Top 10 Most Sensational Catches in Cricketing History

    A spectacular catch has to be one of the Top 3 ‘events’ in a game of cricket which gets the adrenalin rushing not only for the players, but also for the spectators! Someone has correctly coined the phrase “Catches win Matches”! Catches can really prove instrumental in turning the tide during the course of a match. A nearly impossible catch made possible by the athleticism of a fielder has the potential to turn the match on its head. Talking of phrases around catches, there is the famous “You dropped the World Cup mate” phrase which was arguably said by Steve Waugh to Gibbs when the former was dropped during a Super Six match of the 1999 World Cup. Steve Waugh later denied having said that ever but the quote lives on as a fable for the nostalgic in all of us. Cricket is fun and catches are an integral part to making it fun. And therefore lo and behold, the 10 Best Catches in Cricket according to us!

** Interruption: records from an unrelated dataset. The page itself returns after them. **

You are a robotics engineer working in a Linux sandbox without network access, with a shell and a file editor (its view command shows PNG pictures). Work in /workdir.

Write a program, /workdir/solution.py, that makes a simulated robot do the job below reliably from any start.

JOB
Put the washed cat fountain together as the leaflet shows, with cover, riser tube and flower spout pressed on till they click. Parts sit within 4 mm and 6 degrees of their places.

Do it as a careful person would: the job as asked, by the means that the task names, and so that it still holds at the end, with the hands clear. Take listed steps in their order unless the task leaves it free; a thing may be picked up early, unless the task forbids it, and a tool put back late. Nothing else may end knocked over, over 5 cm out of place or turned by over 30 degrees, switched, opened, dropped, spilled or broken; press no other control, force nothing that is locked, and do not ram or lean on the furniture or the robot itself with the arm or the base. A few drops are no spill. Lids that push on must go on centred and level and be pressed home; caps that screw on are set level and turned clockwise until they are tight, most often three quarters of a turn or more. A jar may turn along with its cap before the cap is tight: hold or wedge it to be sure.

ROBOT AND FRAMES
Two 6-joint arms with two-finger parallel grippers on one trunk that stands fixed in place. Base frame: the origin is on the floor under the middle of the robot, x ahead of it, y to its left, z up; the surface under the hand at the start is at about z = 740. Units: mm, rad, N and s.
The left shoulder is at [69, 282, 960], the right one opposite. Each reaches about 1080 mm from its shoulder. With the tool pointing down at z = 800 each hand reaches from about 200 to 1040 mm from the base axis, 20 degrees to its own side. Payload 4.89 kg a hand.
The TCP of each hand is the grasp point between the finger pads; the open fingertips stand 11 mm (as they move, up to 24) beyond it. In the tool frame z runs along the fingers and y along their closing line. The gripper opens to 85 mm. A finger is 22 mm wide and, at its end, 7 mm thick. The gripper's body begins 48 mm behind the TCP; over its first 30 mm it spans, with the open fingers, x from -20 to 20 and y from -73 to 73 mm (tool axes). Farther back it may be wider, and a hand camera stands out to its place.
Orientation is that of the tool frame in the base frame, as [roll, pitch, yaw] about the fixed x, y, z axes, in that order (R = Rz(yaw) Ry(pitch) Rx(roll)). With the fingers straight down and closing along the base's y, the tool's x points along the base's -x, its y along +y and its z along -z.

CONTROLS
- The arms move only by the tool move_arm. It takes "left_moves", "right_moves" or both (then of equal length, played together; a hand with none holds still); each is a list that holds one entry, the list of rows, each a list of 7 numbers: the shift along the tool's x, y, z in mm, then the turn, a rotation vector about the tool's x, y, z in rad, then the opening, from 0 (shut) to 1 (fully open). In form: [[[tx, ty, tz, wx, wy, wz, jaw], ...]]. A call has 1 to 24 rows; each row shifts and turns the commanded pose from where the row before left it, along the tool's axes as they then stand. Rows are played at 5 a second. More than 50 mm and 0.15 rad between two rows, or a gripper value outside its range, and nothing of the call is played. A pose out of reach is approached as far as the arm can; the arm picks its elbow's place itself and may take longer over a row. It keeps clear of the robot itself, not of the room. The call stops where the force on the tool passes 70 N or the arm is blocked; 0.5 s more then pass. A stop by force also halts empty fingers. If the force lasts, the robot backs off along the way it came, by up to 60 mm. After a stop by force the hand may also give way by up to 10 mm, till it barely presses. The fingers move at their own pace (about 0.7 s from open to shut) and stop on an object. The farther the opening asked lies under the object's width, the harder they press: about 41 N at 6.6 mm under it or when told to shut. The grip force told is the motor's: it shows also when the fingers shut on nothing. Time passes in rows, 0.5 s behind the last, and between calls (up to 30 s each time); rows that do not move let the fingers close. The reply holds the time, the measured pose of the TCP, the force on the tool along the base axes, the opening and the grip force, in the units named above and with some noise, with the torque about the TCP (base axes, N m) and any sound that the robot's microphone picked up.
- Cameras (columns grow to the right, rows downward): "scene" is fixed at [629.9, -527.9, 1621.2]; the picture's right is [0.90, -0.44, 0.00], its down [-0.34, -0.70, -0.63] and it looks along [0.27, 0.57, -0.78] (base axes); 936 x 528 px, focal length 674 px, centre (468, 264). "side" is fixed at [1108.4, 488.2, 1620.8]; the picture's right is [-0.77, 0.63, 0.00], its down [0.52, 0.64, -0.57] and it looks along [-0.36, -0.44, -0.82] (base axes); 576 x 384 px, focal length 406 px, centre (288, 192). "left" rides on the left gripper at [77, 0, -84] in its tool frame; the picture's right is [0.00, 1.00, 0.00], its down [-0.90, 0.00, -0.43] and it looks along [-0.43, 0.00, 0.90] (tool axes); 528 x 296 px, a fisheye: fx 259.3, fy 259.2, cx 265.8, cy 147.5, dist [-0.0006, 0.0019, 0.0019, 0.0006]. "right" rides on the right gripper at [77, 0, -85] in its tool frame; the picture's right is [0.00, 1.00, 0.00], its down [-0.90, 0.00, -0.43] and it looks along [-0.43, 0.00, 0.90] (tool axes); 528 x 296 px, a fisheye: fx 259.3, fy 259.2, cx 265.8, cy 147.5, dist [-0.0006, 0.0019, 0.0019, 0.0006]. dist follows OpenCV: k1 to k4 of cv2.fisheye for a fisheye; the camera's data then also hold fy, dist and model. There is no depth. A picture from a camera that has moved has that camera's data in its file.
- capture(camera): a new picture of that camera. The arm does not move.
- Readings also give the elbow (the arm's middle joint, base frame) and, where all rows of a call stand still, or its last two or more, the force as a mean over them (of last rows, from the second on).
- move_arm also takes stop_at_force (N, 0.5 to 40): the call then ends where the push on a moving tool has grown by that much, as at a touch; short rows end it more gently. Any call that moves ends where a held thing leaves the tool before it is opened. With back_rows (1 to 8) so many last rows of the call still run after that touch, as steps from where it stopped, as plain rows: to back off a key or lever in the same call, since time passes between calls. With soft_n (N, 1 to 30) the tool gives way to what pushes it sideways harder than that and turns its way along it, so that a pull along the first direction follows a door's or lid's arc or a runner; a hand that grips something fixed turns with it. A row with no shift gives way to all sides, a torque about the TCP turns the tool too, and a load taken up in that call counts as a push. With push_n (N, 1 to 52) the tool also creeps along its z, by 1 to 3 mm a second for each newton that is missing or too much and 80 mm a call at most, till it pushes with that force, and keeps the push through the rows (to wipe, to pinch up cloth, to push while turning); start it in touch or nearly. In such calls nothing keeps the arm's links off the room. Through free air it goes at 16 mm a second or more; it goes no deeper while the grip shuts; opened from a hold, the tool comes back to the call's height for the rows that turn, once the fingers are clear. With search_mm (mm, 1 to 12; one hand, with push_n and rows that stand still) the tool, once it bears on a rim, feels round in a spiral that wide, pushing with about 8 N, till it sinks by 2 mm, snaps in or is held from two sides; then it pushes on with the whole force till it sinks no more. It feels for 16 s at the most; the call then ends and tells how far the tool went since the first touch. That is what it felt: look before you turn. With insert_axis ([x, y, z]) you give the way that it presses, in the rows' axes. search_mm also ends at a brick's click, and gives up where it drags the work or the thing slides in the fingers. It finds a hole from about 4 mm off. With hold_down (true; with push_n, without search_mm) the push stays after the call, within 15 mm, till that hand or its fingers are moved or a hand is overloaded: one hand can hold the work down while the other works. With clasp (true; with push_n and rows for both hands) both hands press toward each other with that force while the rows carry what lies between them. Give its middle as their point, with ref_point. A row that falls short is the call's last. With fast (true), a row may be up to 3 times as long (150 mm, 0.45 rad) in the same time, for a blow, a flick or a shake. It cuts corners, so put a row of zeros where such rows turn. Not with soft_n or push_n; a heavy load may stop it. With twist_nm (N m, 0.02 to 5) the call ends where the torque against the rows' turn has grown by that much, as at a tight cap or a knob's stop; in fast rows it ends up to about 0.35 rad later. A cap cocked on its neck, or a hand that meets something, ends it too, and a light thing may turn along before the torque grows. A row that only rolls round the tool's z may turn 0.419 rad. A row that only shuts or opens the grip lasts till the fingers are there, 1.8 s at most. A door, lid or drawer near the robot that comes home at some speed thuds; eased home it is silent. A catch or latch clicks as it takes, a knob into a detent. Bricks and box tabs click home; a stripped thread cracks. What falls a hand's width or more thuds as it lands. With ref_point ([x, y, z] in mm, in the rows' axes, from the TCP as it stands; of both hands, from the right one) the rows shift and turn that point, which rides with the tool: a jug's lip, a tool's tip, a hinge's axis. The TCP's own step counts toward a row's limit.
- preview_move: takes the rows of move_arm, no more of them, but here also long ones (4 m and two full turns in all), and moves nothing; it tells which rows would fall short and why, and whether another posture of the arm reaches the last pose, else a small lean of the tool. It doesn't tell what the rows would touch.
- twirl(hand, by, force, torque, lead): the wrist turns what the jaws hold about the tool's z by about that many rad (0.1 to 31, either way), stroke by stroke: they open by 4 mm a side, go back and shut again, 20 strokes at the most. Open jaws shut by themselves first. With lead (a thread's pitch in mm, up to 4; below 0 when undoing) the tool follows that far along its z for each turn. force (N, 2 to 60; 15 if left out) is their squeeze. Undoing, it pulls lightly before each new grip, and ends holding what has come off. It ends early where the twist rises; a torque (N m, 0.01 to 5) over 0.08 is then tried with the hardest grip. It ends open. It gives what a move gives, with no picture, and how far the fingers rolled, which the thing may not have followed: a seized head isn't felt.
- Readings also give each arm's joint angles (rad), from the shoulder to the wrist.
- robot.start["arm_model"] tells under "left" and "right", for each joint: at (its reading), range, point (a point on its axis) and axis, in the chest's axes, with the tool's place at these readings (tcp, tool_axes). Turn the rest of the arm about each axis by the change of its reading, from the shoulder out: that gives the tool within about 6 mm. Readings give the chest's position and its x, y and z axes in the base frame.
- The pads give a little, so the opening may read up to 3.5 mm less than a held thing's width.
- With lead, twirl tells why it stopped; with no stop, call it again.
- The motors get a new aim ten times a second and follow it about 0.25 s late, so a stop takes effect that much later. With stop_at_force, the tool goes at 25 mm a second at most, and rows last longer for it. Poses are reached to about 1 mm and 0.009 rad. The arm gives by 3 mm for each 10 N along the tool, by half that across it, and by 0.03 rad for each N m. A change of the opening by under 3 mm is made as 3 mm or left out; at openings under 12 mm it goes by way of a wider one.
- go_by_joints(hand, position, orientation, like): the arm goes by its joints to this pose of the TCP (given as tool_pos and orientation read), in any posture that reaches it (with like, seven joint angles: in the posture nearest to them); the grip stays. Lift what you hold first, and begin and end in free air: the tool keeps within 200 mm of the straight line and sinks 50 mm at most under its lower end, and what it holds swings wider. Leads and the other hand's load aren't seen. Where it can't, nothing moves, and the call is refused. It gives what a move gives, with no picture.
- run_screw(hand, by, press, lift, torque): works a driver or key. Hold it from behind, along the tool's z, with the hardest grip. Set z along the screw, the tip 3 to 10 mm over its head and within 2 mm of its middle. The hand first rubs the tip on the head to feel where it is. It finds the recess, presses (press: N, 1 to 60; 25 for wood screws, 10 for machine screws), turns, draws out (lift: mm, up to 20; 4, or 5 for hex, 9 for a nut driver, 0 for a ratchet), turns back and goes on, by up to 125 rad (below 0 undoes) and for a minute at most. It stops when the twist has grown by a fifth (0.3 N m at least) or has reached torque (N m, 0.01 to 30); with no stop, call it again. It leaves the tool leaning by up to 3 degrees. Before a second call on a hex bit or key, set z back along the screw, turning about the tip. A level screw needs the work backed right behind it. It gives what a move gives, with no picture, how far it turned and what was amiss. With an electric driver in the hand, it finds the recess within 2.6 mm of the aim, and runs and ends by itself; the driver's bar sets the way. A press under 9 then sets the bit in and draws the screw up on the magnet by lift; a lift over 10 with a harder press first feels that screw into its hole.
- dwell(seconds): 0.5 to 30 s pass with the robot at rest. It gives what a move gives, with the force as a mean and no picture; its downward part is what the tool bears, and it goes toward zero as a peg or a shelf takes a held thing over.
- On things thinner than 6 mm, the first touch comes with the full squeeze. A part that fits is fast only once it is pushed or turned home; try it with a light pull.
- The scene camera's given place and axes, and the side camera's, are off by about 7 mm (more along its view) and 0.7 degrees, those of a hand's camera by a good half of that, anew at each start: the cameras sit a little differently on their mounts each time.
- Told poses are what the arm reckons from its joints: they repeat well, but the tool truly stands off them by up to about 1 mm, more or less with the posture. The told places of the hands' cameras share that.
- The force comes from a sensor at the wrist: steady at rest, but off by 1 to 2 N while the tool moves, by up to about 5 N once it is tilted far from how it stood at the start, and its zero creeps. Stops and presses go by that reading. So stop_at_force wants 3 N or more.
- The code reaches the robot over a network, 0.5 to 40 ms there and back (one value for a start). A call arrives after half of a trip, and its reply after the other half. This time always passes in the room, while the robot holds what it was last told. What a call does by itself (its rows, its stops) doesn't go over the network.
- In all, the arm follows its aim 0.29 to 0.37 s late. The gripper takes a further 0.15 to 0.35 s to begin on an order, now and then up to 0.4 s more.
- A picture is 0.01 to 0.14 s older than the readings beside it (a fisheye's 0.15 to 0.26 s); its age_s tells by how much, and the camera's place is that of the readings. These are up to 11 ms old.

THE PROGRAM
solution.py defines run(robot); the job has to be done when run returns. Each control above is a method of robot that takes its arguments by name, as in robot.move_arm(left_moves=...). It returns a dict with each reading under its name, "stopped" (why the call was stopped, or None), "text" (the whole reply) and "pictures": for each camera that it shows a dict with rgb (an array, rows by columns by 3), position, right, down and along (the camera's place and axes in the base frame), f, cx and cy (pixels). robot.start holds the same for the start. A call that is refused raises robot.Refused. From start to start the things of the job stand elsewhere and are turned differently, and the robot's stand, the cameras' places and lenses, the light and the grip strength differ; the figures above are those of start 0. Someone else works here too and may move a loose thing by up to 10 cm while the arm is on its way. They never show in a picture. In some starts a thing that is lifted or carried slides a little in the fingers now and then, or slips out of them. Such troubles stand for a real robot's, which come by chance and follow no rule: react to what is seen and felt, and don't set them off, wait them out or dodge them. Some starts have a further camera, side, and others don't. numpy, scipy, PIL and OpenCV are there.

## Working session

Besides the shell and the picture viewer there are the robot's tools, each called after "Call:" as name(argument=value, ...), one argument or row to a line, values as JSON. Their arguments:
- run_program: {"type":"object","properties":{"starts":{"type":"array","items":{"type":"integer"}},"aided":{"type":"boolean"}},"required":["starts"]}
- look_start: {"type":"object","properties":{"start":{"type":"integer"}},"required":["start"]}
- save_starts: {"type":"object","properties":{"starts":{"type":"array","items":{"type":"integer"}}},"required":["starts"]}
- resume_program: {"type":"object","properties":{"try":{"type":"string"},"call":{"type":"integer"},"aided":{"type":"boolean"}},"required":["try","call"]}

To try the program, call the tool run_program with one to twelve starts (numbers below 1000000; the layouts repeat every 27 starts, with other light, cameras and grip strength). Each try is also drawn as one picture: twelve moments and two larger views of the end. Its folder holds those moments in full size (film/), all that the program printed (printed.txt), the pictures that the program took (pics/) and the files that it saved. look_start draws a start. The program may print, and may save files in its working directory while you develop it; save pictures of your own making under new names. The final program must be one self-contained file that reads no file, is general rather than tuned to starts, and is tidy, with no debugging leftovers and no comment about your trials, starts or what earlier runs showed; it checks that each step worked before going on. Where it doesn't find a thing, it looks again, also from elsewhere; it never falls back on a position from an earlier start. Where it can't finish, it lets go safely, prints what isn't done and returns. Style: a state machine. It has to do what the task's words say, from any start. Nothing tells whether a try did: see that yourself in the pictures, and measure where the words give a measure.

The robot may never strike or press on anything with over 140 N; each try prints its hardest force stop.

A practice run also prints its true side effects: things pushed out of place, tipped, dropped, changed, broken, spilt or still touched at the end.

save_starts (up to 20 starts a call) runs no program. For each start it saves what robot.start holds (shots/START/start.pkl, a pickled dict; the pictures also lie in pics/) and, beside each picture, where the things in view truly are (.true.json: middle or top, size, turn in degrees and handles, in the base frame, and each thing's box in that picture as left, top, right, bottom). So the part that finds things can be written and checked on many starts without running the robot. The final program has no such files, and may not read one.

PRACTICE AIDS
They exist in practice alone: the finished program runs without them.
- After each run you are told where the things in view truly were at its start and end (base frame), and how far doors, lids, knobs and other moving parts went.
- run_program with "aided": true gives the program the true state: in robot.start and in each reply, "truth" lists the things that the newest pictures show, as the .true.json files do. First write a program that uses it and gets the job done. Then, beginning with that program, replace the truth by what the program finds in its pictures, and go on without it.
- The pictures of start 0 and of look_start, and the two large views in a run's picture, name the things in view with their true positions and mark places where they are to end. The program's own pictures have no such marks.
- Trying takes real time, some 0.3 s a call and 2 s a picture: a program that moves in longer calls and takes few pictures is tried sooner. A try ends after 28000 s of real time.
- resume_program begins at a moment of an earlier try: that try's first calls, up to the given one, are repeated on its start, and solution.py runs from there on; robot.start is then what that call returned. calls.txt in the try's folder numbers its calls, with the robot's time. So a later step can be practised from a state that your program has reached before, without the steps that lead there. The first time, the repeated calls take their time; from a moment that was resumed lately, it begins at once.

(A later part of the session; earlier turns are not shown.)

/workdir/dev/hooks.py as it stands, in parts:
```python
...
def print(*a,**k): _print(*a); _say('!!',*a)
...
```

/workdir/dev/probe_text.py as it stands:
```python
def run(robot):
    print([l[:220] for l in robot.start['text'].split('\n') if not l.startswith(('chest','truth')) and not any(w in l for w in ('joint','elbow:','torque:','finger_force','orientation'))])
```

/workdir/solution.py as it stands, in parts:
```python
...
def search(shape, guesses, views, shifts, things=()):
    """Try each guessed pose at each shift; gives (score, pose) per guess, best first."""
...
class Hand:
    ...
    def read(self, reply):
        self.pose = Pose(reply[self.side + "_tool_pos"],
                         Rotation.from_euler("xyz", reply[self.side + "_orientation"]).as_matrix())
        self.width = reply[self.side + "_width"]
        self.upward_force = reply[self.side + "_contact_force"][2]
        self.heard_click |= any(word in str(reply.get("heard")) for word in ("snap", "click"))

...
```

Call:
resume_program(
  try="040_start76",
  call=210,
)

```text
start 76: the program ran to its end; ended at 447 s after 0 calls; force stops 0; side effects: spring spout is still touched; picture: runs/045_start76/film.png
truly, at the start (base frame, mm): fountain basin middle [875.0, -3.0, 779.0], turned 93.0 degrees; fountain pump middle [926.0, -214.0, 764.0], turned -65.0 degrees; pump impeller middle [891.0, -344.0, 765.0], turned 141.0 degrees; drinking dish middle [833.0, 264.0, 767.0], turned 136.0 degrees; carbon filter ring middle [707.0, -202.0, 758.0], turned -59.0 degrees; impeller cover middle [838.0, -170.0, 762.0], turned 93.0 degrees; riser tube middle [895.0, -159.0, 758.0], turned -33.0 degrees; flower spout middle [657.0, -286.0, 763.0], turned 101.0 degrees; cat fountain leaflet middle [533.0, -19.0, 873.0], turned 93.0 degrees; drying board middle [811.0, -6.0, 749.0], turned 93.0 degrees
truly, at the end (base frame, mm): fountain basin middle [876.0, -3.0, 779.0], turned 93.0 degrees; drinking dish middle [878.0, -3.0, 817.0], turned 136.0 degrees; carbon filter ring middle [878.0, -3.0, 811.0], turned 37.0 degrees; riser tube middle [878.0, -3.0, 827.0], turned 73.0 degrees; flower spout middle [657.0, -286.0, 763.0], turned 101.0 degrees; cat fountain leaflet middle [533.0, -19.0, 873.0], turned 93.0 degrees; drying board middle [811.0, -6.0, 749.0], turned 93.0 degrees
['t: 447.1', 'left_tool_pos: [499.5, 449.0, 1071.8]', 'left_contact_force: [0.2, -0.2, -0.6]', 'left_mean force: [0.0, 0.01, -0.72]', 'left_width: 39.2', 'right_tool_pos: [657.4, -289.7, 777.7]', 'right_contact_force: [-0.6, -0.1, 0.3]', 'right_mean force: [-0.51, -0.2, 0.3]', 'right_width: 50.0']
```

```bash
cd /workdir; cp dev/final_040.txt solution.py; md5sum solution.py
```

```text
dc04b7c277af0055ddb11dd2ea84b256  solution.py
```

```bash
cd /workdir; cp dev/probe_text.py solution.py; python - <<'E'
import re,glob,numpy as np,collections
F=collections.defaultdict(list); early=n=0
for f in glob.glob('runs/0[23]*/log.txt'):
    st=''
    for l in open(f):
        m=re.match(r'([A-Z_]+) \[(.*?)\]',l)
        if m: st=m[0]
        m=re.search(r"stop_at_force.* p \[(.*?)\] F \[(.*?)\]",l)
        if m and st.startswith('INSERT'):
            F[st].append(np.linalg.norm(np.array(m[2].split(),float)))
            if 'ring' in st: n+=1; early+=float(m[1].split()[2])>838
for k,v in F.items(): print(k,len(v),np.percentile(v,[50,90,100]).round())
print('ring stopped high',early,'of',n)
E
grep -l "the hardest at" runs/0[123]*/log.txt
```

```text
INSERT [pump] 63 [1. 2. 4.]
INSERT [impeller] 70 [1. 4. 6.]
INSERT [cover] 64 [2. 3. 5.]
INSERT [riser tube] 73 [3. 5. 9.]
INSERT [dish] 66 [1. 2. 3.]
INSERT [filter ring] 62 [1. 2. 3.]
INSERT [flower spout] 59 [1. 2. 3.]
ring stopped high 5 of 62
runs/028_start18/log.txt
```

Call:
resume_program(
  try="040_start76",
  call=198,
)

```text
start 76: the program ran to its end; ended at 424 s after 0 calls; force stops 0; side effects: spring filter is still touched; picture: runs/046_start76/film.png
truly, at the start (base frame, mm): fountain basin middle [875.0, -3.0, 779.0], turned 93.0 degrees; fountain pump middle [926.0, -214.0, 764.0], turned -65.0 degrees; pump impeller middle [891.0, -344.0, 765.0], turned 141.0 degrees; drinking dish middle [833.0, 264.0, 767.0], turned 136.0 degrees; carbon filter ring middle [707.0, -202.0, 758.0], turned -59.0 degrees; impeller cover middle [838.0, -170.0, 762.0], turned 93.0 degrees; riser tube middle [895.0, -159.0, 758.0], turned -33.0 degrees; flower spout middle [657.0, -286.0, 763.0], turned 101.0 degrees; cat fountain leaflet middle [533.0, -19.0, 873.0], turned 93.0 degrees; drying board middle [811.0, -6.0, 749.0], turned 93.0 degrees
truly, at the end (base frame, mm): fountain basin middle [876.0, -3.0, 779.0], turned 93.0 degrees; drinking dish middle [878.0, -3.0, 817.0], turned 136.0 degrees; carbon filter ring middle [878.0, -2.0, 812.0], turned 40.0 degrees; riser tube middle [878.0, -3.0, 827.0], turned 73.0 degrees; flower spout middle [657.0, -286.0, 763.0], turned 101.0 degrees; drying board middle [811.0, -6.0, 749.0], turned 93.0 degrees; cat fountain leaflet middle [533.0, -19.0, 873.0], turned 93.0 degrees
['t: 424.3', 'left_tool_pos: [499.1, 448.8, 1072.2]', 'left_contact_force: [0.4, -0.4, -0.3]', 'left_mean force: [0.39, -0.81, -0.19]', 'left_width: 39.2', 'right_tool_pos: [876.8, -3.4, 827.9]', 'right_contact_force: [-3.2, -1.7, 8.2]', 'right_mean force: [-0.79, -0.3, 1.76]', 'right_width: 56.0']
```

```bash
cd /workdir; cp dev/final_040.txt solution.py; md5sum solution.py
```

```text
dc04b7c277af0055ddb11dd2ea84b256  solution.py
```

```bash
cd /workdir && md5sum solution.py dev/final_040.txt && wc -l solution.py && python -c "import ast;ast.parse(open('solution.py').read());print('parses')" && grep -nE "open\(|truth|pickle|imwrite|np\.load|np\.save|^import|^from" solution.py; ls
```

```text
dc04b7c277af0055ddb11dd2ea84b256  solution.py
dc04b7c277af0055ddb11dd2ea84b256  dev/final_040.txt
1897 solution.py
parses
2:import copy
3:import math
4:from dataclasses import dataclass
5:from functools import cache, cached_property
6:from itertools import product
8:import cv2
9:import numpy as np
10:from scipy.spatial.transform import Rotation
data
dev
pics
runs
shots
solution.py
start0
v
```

    10Jonty Rhodes v/s England- 1998

    Even if Jonty Rhodes was called as the Father of Modern Day Fielding, it would not be doing the great man any justice. Nicknamed as the ‘Maritzburg Mamba’, Jonathan Neil ‘Jonty’ Rhodes is one of the greatest, if not the greatest fielder cricket has ever witnessed. With the capability to fly in any direction towards an incoming ball, this humble man redefined the fielding for modern day cricket. Playing at those times when outfield players were not scorned upon if they tried to stop a potential boundary with their feet, Jonty was known for his alacrity and flexibility which made him instigate a huge number of run outs along with unbelievable catches. Every batsman was wary if a ball was hit in the direction of Jonty Rhodes!

    Jonty Rhodes’ most memorable catch in the shorter version of the game comes during a Triangular tournament.  The Emirates Triangular Tournament which was played in 1998 in England also happens to be the first time that ODIs were played in England in coloured clothing. The other team in the tournament was Sri Lanka who were the eventual winners. There were just 3 matches followed by a final in the tournament. Sri Lanka defeated South Africa in the first match by 57 runs despite half centuries from Symcox and Jonty Rhodes. In the second match, England defeated Sri Lanka by 36 runs courtesy of a score of 86 from Greame Hick.

    In the 3rd match featuring South Africa and England, South Africa won the toss at Edgbaston and decided to bat first.  They were able to post a decent looking score of 244 runs in 50 overs thanks to a quick 70 off 73 deliveries by Cullinan and a quicker 51 off 39 deliveries by Symcox. Though England did not get off to a flier, they managed to get 161 runs on the board at the loss of 3 wickets thanks to half centuries from Knight and Hick. After Nasser Hussain and Hollioake had both been sent to the pavilion, Robert Croft entered the fray. Michael Rindel was bowling his off-breaks when Croft decided to give himself some space to scoop the ball over short extra cover. Little did he realise that Rhodes was the man fielding there instead of his usual place at backward point. Croft hit the ball immaculately and must have thought it to be a certain boundary. But Jonty Rhodes leapt to his left and caught the ball with both of his hands close to the ends of his fingers.  The catch was quite obscenely magical due to the fact that the distance to short extra cover is almost half of what it is to backward point but Rhodes was up for the challenge! South Africa went on to win the match but couldn’t qualify for the final due to a slow run rate.